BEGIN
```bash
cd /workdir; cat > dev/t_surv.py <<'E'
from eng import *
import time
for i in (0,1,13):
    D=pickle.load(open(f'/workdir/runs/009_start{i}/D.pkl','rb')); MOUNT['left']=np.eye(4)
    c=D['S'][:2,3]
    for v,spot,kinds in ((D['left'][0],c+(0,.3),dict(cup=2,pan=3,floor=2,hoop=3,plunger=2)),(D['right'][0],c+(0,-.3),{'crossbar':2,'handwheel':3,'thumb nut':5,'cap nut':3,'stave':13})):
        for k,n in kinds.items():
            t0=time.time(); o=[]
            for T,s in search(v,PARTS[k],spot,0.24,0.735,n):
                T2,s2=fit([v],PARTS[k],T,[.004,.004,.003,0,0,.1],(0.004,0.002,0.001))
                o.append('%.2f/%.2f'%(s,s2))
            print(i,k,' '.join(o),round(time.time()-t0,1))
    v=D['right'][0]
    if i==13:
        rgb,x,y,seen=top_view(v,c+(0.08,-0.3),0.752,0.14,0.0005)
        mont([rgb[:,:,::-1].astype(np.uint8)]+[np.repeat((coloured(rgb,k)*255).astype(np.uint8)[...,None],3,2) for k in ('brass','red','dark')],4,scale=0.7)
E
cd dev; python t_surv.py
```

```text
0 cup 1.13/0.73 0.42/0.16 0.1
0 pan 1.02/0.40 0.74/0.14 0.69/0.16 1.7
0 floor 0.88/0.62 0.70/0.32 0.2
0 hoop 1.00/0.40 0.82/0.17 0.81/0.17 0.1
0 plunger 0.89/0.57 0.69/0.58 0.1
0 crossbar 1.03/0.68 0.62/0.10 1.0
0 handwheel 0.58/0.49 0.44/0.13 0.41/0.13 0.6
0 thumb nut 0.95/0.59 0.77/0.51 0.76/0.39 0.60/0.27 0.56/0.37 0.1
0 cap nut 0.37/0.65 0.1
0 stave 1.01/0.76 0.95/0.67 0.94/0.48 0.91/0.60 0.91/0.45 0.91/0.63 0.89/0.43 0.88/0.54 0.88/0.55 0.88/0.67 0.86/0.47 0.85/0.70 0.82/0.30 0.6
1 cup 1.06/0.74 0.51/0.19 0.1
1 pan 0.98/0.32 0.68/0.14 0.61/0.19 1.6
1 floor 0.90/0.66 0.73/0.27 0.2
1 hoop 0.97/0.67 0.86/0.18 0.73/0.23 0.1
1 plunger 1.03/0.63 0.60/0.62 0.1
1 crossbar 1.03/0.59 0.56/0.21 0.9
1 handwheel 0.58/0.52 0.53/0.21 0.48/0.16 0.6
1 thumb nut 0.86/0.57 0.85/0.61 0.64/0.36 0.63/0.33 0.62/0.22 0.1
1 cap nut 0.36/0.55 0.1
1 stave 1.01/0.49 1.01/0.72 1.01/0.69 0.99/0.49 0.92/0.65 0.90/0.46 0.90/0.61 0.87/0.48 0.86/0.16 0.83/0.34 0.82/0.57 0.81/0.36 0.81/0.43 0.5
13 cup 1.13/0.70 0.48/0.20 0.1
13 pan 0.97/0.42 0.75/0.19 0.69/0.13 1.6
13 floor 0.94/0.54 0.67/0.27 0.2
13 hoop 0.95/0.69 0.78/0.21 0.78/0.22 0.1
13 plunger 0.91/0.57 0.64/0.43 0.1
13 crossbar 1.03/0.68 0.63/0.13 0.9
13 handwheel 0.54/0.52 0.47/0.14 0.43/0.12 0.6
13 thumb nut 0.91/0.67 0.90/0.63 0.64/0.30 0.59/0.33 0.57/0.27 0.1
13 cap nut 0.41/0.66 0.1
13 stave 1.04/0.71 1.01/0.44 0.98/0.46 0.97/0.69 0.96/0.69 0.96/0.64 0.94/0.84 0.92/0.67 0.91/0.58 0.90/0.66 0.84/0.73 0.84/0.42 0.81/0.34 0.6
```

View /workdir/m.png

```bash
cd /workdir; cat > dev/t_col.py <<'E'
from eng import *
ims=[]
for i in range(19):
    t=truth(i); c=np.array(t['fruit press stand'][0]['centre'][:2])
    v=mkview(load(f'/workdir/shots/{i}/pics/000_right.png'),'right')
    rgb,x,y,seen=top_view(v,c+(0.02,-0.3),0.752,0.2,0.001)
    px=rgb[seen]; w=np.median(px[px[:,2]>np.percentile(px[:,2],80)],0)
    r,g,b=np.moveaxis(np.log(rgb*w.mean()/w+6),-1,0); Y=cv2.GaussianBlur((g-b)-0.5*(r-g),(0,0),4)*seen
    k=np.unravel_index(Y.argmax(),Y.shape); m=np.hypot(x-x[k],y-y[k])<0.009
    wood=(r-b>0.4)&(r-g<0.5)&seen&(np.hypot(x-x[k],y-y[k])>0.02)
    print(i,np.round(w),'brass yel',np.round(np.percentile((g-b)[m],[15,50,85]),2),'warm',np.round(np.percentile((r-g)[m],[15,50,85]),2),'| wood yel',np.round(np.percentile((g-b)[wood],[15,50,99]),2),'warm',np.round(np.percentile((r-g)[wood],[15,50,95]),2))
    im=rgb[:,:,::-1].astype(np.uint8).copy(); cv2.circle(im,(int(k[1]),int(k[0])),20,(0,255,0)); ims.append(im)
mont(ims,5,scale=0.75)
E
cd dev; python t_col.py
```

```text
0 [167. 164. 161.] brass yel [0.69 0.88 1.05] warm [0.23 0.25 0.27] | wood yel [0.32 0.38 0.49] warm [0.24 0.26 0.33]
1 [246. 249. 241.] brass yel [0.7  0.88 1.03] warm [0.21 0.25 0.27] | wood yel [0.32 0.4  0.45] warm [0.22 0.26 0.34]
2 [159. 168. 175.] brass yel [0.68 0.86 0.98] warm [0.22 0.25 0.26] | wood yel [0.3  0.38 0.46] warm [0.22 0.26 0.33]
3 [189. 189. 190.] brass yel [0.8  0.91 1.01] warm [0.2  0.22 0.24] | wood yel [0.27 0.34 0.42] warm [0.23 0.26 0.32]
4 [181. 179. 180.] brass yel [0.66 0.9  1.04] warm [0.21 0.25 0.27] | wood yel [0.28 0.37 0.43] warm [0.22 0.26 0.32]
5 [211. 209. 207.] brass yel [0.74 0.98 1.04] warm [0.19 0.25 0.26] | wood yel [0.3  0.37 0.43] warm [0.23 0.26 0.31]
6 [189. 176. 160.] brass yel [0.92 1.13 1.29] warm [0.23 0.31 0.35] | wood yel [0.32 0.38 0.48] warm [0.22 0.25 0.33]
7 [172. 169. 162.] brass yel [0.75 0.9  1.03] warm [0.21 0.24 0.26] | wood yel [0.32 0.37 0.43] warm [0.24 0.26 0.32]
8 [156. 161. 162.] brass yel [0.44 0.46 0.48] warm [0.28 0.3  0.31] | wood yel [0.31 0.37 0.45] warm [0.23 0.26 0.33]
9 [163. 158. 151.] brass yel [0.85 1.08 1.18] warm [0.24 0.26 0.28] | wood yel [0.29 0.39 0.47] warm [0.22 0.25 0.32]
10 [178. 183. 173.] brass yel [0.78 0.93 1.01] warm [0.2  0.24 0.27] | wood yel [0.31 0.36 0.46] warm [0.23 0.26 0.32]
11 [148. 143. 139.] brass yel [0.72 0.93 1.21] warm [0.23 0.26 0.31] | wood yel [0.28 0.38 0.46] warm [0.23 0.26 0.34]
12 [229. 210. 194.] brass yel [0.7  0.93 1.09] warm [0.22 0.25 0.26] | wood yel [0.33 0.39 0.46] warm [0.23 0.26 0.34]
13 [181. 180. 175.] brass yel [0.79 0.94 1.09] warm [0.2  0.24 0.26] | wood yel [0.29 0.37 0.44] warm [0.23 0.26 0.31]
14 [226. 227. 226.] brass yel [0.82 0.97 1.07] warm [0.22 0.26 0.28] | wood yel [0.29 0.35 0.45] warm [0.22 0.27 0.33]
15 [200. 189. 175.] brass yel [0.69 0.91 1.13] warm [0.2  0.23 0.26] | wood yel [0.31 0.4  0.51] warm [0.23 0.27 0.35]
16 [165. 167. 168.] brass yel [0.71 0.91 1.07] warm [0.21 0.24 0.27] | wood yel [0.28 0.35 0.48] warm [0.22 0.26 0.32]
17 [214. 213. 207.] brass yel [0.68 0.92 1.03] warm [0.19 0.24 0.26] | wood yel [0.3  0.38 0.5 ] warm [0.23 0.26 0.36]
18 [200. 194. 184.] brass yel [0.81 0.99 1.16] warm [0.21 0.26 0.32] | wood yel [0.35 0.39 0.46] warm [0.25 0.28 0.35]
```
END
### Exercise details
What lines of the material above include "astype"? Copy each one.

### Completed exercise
        mont([rgb[:,:,::-1].astype(np.uint8)]+[np.repeat((coloured(rgb,k)*255).astype(np.uint8)[...,None],3,2) for k in ('brass','red','dark')],4,scale=0.7)
    im=rgb[:,:,::-1].astype(np.uint8).copy(); cv2.circle(im,(int(k[1]),int(k[0])),20,(0,255,0)); ims.append(im)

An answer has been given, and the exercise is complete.